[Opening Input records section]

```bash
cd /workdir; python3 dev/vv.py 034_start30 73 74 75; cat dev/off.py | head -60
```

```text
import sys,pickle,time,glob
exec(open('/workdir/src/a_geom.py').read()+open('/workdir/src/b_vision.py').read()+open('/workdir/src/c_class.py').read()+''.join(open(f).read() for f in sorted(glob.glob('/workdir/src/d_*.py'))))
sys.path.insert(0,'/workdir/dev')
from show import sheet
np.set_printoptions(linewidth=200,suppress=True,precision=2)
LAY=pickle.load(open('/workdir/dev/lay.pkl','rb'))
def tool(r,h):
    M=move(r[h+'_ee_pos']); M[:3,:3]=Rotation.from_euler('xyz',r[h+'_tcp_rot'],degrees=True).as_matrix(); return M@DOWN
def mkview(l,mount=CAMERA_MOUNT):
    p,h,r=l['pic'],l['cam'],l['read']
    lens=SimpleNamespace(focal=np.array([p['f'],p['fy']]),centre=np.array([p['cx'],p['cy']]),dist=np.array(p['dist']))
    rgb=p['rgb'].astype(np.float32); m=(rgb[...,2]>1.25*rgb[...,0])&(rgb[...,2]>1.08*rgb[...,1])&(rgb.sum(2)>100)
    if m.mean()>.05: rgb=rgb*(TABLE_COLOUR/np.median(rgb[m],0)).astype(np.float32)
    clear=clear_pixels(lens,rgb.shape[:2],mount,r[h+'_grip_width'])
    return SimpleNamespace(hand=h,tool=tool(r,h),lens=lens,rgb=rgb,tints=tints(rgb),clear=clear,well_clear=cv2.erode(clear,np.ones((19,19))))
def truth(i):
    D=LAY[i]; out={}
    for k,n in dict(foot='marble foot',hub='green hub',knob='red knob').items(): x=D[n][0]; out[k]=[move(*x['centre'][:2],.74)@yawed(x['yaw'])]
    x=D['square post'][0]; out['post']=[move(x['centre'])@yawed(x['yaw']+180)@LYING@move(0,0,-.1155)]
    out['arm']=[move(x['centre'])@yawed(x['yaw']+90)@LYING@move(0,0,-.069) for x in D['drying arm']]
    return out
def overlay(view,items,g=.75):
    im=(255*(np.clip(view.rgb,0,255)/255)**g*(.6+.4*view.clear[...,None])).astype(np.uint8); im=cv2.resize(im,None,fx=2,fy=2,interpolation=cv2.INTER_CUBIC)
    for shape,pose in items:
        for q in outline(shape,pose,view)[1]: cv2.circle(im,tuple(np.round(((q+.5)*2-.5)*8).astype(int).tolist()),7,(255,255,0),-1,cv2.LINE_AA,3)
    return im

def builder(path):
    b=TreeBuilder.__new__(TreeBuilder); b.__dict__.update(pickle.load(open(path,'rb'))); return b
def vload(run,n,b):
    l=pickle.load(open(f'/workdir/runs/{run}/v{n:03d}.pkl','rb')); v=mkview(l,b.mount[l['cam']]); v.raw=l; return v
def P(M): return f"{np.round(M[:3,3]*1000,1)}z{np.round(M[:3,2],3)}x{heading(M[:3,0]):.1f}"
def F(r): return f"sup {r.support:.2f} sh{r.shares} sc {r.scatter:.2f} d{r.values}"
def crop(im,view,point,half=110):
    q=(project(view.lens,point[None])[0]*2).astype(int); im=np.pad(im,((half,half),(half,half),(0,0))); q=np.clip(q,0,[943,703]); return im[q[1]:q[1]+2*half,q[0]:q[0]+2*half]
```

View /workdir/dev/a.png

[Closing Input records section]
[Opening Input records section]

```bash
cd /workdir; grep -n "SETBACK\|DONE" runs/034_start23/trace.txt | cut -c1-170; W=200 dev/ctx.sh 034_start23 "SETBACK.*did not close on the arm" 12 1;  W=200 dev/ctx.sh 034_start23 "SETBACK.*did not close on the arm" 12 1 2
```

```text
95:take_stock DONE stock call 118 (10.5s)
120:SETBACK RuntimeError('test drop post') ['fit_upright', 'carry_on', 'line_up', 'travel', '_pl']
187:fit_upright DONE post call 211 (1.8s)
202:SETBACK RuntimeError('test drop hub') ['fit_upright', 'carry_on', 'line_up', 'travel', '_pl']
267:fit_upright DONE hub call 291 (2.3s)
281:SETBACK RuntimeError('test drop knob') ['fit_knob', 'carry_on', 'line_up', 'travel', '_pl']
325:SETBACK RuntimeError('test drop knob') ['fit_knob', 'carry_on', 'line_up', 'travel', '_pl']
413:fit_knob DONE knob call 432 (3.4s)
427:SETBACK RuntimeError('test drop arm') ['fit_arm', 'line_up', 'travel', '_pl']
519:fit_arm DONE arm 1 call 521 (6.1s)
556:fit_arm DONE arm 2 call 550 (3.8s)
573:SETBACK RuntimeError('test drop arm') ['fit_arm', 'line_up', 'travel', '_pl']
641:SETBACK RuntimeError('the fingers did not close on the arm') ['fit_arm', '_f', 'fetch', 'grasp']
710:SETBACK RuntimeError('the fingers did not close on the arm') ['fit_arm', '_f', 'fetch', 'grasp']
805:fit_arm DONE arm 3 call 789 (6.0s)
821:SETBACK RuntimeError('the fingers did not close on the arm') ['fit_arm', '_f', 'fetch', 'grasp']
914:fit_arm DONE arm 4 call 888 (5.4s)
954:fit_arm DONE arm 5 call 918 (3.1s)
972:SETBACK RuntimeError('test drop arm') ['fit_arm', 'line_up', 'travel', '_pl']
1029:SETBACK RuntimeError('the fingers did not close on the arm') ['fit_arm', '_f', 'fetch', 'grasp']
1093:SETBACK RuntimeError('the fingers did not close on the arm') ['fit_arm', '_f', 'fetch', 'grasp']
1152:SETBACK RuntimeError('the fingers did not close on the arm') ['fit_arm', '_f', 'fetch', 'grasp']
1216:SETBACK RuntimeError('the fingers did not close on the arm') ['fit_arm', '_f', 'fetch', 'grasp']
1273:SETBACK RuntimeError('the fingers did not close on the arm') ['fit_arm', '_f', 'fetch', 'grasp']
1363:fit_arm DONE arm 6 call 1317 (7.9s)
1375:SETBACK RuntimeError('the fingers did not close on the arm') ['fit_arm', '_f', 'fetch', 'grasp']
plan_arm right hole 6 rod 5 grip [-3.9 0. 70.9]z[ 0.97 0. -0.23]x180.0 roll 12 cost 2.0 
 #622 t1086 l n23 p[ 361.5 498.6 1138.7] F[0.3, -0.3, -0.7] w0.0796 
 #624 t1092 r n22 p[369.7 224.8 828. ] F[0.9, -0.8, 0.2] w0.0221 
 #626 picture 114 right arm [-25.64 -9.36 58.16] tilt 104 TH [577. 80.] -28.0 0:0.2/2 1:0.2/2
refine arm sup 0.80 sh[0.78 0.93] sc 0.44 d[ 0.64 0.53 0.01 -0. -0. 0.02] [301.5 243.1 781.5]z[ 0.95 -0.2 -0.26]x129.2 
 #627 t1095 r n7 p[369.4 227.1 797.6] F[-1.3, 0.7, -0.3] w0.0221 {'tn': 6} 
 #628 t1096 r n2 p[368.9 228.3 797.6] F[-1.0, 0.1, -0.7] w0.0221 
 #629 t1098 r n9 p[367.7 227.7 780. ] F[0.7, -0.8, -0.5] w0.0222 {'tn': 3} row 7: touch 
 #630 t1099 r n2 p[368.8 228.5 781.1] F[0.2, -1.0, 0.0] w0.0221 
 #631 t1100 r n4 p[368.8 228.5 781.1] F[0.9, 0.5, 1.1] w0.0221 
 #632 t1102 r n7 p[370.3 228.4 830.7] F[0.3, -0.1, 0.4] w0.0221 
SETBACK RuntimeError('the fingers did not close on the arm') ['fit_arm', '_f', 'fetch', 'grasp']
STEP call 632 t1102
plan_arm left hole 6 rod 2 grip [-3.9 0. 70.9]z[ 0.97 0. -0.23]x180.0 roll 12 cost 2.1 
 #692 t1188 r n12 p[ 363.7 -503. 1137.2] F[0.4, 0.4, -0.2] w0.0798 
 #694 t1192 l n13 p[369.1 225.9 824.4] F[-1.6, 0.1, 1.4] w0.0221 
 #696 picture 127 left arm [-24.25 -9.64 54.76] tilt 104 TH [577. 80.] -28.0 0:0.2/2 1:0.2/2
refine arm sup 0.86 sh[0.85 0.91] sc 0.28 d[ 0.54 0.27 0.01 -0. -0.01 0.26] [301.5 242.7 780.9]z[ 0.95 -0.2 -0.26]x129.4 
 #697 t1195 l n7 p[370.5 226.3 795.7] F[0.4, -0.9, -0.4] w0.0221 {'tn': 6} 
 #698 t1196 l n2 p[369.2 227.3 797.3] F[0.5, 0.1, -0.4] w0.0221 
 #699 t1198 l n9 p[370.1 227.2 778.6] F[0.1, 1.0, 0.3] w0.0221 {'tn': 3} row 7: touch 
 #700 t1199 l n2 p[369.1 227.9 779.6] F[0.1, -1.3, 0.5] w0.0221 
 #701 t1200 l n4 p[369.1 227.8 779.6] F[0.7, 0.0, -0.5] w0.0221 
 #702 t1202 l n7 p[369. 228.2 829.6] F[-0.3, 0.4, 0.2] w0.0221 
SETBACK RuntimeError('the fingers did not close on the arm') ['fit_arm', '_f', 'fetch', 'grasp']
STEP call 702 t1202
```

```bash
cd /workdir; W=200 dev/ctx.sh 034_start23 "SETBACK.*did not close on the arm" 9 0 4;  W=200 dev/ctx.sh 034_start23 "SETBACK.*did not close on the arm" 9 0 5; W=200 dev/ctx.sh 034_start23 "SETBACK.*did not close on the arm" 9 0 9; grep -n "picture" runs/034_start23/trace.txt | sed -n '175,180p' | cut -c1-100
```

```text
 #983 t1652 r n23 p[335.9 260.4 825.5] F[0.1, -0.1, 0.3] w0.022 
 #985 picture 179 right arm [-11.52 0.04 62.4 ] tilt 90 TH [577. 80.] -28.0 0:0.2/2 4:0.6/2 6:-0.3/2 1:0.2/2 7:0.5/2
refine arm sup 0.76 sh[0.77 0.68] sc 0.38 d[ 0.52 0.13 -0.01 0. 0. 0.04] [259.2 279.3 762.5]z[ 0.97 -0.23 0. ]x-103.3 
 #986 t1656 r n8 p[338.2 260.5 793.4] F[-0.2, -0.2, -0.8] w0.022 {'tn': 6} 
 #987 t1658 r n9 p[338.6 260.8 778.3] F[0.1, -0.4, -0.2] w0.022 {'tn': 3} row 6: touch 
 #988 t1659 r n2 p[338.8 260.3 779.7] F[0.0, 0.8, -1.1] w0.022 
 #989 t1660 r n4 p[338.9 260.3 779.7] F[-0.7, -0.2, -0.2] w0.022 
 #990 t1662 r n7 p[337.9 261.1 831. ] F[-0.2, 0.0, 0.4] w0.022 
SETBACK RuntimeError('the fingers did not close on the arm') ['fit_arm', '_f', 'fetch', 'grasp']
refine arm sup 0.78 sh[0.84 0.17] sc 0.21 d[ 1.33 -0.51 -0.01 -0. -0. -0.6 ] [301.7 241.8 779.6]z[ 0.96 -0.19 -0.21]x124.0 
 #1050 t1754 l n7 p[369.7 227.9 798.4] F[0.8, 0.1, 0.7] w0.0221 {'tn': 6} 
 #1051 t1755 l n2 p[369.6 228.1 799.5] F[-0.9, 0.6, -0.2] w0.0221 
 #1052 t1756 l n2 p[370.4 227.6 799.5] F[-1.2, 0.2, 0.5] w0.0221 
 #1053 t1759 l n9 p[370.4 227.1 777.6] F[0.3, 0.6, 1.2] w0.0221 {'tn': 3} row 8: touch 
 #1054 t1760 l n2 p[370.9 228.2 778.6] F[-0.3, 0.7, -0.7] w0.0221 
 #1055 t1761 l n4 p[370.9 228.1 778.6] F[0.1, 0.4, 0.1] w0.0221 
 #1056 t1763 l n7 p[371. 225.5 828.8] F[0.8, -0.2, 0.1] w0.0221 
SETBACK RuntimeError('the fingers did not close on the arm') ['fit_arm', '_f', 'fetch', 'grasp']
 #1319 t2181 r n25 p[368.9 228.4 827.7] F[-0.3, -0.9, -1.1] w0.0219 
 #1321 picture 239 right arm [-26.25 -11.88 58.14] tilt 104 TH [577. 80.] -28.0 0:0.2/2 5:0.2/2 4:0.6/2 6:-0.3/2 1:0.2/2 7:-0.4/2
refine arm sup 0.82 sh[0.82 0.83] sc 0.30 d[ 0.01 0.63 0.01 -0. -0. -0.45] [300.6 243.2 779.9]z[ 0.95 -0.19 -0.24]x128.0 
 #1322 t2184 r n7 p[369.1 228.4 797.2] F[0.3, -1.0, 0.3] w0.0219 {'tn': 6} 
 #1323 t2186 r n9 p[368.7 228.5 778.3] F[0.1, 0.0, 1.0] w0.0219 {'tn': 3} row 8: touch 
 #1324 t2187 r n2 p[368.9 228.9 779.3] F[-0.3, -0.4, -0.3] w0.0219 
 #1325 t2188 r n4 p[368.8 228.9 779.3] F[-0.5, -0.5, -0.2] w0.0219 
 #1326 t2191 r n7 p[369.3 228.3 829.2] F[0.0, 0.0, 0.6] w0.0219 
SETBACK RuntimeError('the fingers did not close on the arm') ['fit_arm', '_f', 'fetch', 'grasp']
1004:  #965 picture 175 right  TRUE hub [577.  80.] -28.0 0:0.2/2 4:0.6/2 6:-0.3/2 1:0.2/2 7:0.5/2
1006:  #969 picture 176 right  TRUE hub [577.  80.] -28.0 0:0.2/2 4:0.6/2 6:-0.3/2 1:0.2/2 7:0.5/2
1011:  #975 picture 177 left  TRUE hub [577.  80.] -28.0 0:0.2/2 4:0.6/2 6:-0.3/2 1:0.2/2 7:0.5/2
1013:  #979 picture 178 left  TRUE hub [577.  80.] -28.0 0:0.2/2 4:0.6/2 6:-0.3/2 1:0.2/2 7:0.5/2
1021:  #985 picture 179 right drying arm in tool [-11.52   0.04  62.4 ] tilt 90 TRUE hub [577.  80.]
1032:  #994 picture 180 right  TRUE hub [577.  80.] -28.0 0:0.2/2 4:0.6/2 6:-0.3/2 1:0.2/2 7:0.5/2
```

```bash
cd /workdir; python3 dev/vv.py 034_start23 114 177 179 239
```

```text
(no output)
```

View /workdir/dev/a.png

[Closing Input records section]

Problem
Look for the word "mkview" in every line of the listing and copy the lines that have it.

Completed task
def mkview(l,mount=CAMERA_MOUNT):
    l=pickle.load(open(f'/workdir/runs/{run}/v{n:03d}.pkl','rb')); v=mkview(l,b.mount[l['cam']]); v.raw=l; return v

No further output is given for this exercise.